Begitu dia masuk ke dalam mobil, Johanes tidak bisa menahan diri dan memuji, "Gadis kecil barusan sangat menggemaskan! Jika diperhatikan dengan seksama, parasnya agak mirip dengan Pak Immanuel! Jika tidak tahu bahwa Anda adalah pria lajang, saya bahkan hampir mengira gadis kecil tadi adalah putri anda."
Tangan Immanuel yang diletakkan di pahanya pun menegang setelah mendengar kalimat ini.
Saat pertama kali melihat gadis kecil ini, dia merasa gadis kecil ini sangat dekat dengannya, dia bahkan mempunyai dorongan yang kuat untuk terus berada di sisi gadis kecil itu.
Jangan-jangan......
Saat teringat pada wanita yang ditemuinya di bar berkata dengan tegas bahwa dirinya sudah mengaborsi anaknya, Immanuel mengerutkan kening dan berkata dengan dingin: "Aku tidak ingin mendengar kalimat seperti ini lagi ke depannya."
Sekujur tubuh Johanes pun menegang, dia segera menundukkan kepalanya dan menjawab, "Baik!"
......
Di sisi lain, Erline menggendong Hurley dan berlari kembali dengan cepat dan langsung bertabrakan dengan Erika yang datang mencarinya.

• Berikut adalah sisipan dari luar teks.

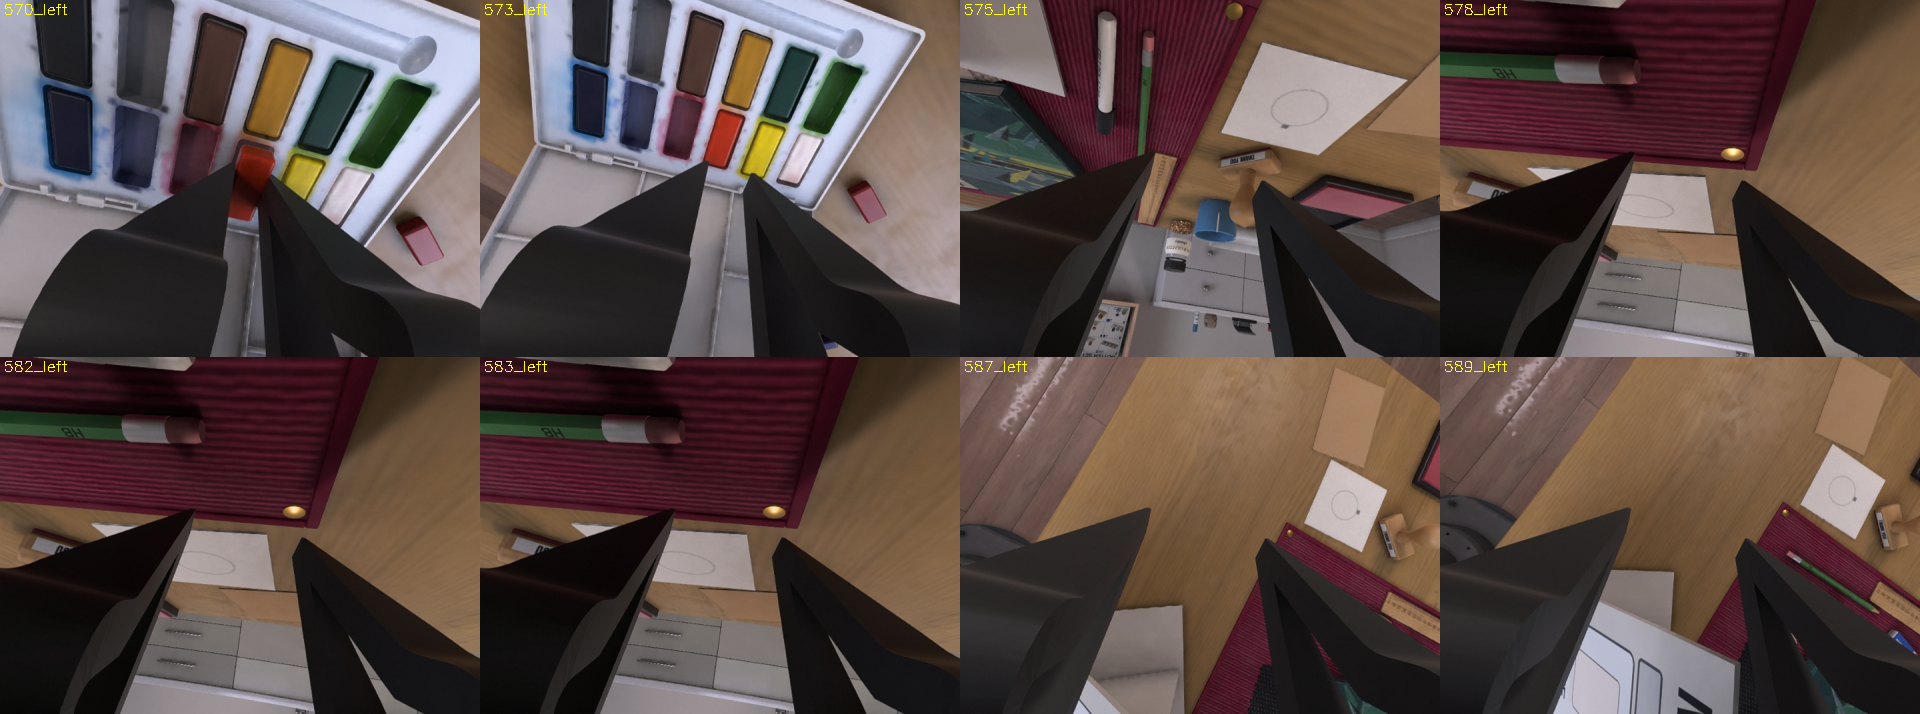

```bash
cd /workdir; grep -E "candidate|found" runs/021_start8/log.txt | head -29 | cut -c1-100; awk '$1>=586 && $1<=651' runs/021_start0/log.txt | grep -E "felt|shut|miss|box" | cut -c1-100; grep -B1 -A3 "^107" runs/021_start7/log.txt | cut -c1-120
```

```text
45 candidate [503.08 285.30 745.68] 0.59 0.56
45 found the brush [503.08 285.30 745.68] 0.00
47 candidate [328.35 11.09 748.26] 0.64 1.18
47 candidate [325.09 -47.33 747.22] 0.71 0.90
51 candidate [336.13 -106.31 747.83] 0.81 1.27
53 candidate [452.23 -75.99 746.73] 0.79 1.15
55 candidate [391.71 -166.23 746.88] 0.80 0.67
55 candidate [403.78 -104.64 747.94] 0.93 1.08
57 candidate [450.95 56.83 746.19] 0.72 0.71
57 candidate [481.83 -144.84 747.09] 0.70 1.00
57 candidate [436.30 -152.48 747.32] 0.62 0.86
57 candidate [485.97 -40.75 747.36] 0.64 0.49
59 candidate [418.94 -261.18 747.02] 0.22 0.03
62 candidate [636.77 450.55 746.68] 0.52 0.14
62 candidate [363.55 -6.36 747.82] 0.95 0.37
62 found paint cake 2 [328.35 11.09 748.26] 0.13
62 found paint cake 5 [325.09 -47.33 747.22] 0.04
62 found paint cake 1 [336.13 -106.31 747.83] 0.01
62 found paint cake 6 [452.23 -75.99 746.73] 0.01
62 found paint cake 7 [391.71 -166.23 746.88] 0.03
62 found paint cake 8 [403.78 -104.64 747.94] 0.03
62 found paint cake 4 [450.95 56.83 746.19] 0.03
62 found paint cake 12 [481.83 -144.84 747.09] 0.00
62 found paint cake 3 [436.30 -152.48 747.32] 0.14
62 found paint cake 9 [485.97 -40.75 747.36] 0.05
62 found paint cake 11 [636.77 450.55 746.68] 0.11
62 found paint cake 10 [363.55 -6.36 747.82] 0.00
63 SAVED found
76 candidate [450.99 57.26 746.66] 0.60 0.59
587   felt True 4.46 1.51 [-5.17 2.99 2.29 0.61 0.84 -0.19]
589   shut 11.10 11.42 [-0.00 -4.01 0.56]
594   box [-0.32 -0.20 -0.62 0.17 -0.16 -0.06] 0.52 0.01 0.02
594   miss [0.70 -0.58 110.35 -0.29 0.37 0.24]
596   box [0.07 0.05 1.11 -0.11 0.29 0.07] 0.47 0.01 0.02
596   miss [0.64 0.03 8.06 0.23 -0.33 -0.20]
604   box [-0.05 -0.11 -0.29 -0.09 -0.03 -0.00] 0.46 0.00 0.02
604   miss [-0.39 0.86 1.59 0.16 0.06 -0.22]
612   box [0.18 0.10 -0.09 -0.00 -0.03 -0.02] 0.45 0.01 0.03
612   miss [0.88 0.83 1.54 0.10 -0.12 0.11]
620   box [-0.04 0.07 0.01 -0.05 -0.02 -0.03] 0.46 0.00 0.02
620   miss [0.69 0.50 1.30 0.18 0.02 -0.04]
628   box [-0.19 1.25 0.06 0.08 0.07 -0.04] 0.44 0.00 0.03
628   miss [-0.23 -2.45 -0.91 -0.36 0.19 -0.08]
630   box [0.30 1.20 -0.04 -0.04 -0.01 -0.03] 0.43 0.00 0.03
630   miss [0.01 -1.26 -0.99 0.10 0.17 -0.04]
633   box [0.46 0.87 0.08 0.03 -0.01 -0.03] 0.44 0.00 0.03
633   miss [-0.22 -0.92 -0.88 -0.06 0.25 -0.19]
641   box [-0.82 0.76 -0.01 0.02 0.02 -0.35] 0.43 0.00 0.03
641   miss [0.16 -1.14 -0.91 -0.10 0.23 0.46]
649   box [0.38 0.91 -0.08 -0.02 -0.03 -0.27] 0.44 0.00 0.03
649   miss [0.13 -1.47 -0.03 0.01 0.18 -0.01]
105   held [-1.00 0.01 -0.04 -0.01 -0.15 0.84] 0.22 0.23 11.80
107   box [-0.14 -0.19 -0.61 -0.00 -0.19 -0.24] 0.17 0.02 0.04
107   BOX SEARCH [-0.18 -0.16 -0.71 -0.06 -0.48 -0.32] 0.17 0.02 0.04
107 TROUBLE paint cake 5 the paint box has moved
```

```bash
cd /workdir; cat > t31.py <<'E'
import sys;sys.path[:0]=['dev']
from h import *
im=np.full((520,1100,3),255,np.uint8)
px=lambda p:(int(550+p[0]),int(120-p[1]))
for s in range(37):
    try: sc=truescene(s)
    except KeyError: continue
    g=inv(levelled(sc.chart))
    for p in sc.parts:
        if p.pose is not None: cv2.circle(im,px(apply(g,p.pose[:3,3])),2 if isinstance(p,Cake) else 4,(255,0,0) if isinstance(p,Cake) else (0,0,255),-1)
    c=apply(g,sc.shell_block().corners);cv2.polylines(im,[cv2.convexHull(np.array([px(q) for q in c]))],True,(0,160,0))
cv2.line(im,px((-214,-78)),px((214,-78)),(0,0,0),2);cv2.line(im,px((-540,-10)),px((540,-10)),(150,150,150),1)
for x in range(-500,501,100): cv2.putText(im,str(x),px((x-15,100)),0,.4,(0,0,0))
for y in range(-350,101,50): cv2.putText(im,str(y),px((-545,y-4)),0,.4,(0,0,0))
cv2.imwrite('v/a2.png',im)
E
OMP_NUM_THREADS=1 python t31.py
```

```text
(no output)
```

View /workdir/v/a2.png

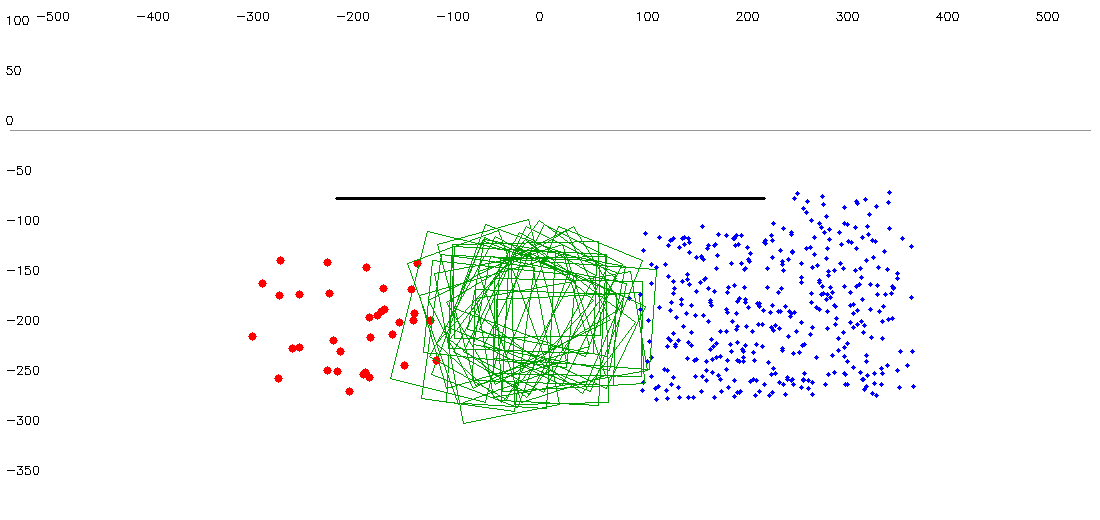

"Erline!" Erika melihat putri bungsunya dan langsung menghela napas lega, dia pun bergegas menghampirinya dan menariknya ke dalam pelukannya, menyandarkan kepalanya pada bahu kecilnya, "Kamu pergi ke mana? Ibu panik bukan main ketika tidak menemukanmu!"
"Aku mengejar Hurley." Erline berkata dengan suara imutnya: "Mungkin Hurley sedang sakit perut, dia b***k di tangan seorang paman yang sangat tampan tetapi paman itu sangat galak, dia bahkan hampir mencekik Hurley sampai mati."
Paman yang tampan dan galak?
Entah mengapa, sosok pertama yang muncul dibenak Erika adalah Immanuel Haryanto yang berwajah dingin.
"Jadi bagaimana kamu menyelamatkan Hurley?" Erika berdiri sambil menggiring tangan kecil putrinya dan berjalan kembali.
"Aku memeluk paha paman itu dan memohon padanya untuk melepaskakn Hurley, kemudian paman itu mengembalikan Hurley padaku."
Melihat wajah putrinya yang polos, pandangan Erika tersirat rasa bersalah. Untunglah pria itu bukan orang jahat, jika tidak, dia tidak akan memaafkan dirinya sendiri seumur hidup ini.
"Erline, berjanjilah pada Ibu, kelak kamu tidak boleh berlari sembarangan lagi, oke? Erika melembutkan nadanya dan menenangkan, "Seperti situasi hari ini, jika Hurley terbang, kamu panggil Ibu untuk membantumu mencarinya, jangan mengejarnya sendirian, mengerti?"
Setelah mengatakan kalimat ini, Erika melanjutkan dengan sungguh-sungguh: "Di dunia ini banyak orang baik, tetapi orang jahat juga banyak, kamu masih kecil dan tidak bisa membedakan orang baik dan jahat, jadi kamu harus tetap berada di sisi ibu, apakah kamu bisa melakukannya?"
Erline menganggukkan kepalanya seolah sudah memahaminya, "Baiklah."
Orang baik, orang jahat?
Jadi paman yang dia temui itu merupakan orang baik atau orang jahat?
Paman itu memapah dirinya yang jatuh untuk bangkit dan membantunya menangkap Hurley, seharunya paman itu adalah orang baik, kan?
Tetapi paman itu marah dan hampir mencekik Hurlye hingga mati, apakah dia termasuk orang jahat?
Dunia orang dewasa sangat rumit sehingga dia tidak memahaminya.
Di belakang, pengawal yang mengejar Erline melihat gadis kecil itu digandeng oleh wanita langsing, keduanya terlihat begitu harmonis, dia berpikir bahwa wanita ini seharusnya adalah ibu dari gadis kecil itu, dia tidak berpikir banyak dan meninggalkan mereka dengan tenang.